In a wafer fabrication plant, X-rays can be applied in X-Ray, XRD, XRF, and XPS. What are the functions and differences of these four instruments?
Although X-Ray, XRD, XRF, and XPS all use X-ray sources, their principles, targets, and application purposes are completely different.
01
X-Ray (CT)
Principle: Based on the transmission principle of X-rays: when X-rays penetrate a sample, they are absorbed to varying degrees depending on the sample’s internal density, thickness, and material composition. The detector records the changes in X-ray intensity after passing through the sample to form an image.
Function: Non-destructive inspection to visualize the internal structure of chip packaging. It does not provide elemental composition, only structural morphology, fractures, and misalignments. Capable of 2D or 3D reconstruction (CT scanning).
02
XRD (X-ray Diffraction)
Principle: Uses Bragg diffraction principles. When X-rays hit a crystal plane, elastic scattering occurs. When diffraction conditions are met, peak signals form at specific angles. By analyzing peak positions and intensities, one can determine crystal structure, orientation, stress, defects, etc.

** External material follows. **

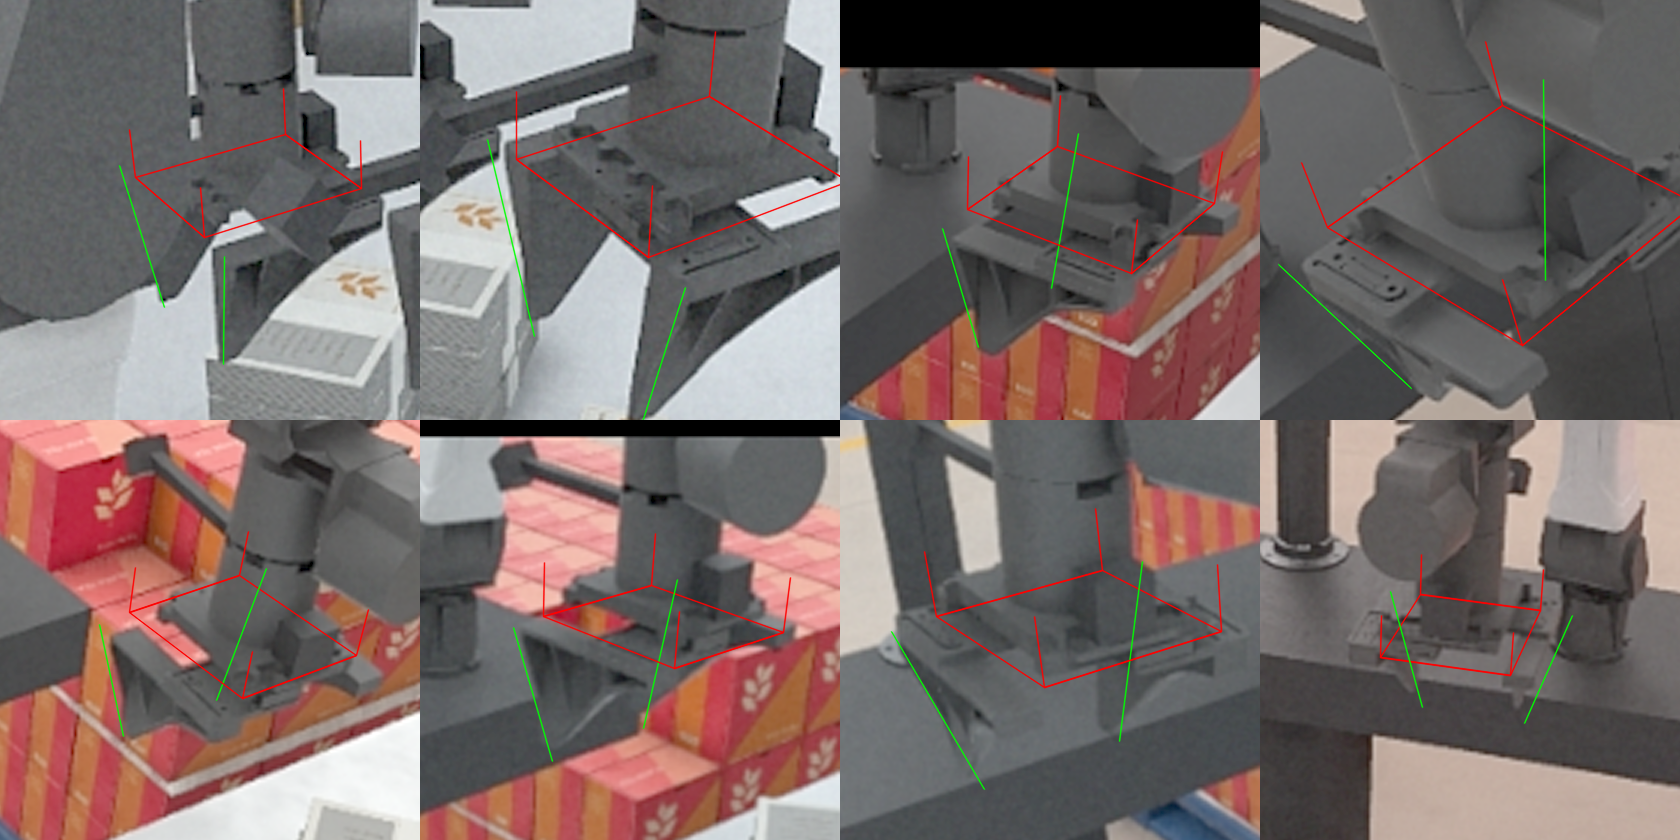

Function: Determines the presence and orientation of crystals; measures lattice constants, stress, and grain size; checks whether epitaxial layers match the substrate lattice. Non-destructive and applicable to thin films, polycrystalline, and single crystal materials.
03
XRF (X-ray Fluorescence Spectroscopy)
Principle: X-rays bombard atoms in the sample → excite inner electrons → atoms become excited (creating vacancies) → outer electrons transition to fill inner vacancies and release excess energy → emit secondary X-rays (fluorescence) with characteristic energy.
Each element emits fluorescence with a unique energy → enabling qualitative and quantitative elemental analysis.
Function: Rapidly identifies types and concentrations of elements in samples (≥ ppm level); measures metal layer thickness. Non-destructive.
04
XPS (X-ray Photoelectron Spectroscopy)
Principle: X-rays irradiate the sample; photoelectric effect ejects inner electrons; by measuring the kinetic energy of these electrons, binding energy is calculated via energy conservation. Binding energy is element-specific → identifies element types, chemical states, and bonding states.
Function: Measures the elemental composition of the topmost 50–60 atoms or 5–10 nanometers of a surface. Destructive analysis.